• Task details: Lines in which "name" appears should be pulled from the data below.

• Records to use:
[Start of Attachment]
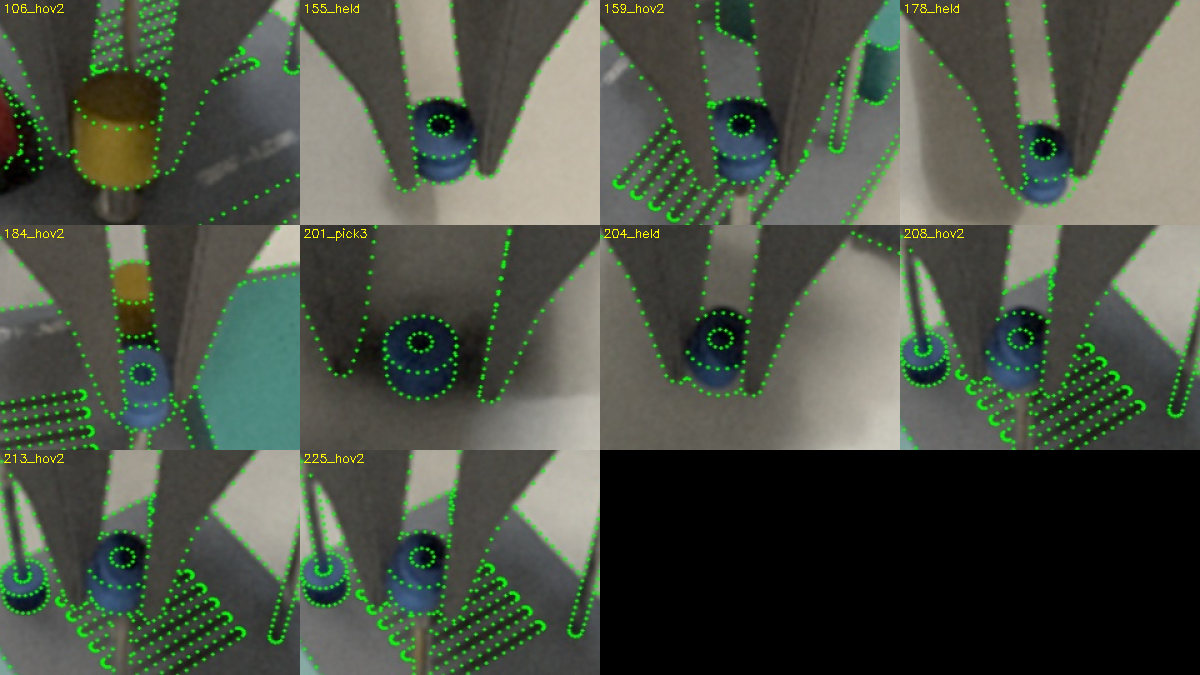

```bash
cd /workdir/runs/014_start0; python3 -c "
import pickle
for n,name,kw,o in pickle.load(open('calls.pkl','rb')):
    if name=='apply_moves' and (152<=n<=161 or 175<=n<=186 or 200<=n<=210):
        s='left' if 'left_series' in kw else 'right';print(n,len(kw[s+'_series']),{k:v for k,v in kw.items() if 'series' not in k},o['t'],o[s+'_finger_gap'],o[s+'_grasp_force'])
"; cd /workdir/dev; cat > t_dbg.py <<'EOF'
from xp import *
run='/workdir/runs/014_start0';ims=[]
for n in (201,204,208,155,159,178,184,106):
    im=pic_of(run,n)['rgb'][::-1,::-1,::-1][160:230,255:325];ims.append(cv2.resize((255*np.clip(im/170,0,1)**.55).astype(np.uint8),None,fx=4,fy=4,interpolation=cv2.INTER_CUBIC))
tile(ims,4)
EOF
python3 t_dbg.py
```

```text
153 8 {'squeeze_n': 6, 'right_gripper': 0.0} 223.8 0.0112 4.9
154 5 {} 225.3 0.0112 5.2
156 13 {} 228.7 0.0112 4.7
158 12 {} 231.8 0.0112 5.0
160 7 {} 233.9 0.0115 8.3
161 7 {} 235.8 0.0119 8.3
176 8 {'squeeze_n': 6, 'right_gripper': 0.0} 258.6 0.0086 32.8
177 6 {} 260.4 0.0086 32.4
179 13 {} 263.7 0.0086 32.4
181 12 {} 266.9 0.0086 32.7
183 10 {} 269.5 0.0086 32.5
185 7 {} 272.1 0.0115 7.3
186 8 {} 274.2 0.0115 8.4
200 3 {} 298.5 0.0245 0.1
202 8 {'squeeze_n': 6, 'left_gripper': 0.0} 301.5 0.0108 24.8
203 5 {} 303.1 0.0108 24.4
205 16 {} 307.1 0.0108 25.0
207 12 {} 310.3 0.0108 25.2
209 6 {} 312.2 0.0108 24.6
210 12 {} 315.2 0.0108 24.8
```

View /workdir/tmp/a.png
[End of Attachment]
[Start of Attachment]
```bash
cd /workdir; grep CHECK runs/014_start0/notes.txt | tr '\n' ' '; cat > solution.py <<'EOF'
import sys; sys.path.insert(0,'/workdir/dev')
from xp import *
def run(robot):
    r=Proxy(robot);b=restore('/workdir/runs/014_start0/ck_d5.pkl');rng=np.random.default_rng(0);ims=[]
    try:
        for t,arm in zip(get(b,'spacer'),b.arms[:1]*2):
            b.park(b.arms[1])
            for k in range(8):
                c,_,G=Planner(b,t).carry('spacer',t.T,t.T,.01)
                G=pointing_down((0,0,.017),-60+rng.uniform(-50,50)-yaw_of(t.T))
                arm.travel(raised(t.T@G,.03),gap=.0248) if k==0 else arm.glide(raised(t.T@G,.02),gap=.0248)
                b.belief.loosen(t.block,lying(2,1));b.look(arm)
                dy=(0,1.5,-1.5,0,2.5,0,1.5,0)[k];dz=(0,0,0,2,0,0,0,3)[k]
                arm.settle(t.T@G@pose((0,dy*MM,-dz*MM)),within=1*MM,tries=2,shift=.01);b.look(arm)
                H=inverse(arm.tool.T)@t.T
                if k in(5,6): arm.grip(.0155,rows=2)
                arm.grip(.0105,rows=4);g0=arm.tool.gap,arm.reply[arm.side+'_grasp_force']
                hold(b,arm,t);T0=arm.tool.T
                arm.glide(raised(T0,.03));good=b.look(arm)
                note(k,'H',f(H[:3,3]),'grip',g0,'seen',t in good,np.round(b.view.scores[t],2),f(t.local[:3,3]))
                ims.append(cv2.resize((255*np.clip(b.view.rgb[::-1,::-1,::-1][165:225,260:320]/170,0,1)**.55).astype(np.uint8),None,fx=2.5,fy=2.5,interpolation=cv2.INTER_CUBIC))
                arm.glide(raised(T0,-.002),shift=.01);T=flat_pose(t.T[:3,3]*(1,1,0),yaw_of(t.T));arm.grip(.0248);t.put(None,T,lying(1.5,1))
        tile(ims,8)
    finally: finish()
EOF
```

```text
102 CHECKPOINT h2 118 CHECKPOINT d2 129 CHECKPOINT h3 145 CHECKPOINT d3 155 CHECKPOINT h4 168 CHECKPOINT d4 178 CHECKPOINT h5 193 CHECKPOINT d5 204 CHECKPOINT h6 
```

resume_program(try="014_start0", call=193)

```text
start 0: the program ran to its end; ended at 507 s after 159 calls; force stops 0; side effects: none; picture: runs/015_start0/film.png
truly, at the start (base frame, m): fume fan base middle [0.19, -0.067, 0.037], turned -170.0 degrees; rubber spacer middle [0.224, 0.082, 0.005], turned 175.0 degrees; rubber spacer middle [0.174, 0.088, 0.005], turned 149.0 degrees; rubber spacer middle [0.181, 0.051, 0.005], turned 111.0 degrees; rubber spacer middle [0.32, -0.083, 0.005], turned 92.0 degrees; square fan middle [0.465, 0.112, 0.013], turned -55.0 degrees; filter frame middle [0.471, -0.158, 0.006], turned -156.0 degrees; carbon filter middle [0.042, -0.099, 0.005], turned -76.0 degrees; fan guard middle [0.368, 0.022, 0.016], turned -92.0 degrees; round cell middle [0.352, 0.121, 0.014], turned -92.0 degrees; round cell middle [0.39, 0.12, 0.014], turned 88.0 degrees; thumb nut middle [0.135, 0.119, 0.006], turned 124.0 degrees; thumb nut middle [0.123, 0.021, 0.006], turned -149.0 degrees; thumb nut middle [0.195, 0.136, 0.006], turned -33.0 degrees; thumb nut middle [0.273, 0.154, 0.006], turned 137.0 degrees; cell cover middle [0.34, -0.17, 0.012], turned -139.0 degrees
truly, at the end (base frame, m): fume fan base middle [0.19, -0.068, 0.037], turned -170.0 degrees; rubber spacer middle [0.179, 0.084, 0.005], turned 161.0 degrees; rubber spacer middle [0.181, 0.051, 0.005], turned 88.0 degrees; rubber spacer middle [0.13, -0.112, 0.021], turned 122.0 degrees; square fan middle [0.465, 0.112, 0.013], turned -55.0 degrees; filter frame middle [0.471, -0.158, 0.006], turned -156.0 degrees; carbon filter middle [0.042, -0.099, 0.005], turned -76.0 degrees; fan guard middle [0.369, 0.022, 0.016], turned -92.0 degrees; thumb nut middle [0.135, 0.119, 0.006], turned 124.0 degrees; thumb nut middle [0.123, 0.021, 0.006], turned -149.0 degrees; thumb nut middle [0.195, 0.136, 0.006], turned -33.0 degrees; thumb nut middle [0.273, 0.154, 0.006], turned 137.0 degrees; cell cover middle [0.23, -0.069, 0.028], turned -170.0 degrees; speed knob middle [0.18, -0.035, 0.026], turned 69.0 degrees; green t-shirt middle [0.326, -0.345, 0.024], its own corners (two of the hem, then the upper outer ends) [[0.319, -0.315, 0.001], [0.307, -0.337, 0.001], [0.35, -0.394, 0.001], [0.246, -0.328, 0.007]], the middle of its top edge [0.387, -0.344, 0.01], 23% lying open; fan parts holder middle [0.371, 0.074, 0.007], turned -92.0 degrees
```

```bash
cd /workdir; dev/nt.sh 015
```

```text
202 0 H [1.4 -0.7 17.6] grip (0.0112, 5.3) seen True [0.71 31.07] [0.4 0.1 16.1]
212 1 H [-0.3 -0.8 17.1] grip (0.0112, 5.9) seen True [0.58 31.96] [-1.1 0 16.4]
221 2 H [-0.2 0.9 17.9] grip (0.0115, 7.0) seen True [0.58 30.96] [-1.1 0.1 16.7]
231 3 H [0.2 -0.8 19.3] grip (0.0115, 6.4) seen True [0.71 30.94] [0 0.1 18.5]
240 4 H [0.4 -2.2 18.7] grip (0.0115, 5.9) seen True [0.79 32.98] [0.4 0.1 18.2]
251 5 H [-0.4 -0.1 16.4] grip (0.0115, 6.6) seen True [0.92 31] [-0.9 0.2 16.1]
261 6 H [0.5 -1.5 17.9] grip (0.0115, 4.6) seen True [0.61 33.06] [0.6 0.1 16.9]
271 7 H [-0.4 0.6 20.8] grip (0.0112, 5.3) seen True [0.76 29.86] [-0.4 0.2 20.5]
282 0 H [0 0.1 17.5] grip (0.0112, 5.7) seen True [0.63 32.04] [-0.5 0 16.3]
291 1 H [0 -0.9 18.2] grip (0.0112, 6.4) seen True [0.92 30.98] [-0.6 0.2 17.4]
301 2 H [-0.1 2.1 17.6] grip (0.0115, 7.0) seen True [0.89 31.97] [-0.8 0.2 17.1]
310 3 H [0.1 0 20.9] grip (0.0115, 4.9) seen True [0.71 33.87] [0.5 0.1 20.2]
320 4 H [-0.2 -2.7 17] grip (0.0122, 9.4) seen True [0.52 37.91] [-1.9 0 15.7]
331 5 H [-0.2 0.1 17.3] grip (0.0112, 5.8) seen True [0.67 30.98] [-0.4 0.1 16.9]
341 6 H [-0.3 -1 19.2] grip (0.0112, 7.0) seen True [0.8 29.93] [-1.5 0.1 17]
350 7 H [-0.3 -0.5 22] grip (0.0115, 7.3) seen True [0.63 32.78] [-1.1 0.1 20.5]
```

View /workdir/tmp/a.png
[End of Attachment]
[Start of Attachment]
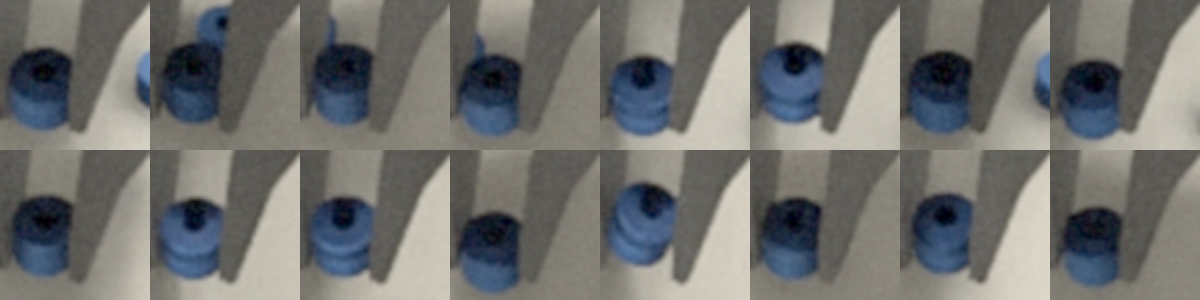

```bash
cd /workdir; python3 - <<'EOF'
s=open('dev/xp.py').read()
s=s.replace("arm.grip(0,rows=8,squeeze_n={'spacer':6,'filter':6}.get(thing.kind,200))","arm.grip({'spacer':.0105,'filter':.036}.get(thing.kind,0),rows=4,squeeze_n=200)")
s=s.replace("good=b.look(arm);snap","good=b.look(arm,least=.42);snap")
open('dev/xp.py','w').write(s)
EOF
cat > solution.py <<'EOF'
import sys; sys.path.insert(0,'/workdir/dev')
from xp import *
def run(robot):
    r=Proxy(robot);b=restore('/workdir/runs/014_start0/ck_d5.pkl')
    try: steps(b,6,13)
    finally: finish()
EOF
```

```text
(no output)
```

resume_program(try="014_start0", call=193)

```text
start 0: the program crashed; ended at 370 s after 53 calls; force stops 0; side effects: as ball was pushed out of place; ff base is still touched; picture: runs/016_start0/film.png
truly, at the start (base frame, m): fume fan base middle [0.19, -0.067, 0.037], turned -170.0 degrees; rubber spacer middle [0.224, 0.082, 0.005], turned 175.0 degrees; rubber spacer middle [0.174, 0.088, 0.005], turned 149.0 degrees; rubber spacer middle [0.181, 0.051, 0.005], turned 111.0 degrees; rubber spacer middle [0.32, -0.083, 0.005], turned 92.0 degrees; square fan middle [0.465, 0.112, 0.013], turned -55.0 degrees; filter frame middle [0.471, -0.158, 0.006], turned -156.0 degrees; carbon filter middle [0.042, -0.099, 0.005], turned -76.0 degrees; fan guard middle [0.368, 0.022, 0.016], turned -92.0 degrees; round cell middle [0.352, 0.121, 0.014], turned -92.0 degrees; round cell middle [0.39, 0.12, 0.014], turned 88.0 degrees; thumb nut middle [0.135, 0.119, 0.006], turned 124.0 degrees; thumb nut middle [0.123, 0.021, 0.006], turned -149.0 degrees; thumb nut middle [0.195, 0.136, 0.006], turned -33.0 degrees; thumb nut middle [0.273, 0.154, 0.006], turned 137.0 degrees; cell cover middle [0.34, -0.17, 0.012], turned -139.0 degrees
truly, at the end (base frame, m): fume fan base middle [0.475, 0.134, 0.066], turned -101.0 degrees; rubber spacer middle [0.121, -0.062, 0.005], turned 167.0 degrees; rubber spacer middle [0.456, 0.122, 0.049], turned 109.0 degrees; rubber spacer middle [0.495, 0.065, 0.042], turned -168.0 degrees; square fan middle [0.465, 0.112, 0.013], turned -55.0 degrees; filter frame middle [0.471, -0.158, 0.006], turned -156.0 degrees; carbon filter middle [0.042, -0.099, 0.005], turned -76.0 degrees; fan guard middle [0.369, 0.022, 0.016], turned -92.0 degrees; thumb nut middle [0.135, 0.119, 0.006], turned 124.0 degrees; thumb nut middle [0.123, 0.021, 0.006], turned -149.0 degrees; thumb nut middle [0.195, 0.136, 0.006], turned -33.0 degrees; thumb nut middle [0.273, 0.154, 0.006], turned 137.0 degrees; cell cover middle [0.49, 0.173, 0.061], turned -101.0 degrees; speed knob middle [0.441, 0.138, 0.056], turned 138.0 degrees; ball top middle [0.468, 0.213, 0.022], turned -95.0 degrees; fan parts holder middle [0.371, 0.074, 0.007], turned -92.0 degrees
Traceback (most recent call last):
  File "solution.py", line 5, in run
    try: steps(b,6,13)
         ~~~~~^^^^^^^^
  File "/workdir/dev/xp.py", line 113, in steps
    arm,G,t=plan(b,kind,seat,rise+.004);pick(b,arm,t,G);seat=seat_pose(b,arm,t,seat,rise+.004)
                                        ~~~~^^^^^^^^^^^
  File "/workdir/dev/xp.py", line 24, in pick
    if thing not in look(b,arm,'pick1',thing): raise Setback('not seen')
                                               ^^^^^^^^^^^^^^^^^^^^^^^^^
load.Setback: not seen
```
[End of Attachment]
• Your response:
for n,name,kw,o in pickle.load(open('calls.pkl','rb')):
    if name=='apply_moves' and (152<=n<=161 or 175<=n<=186 or 200<=n<=210):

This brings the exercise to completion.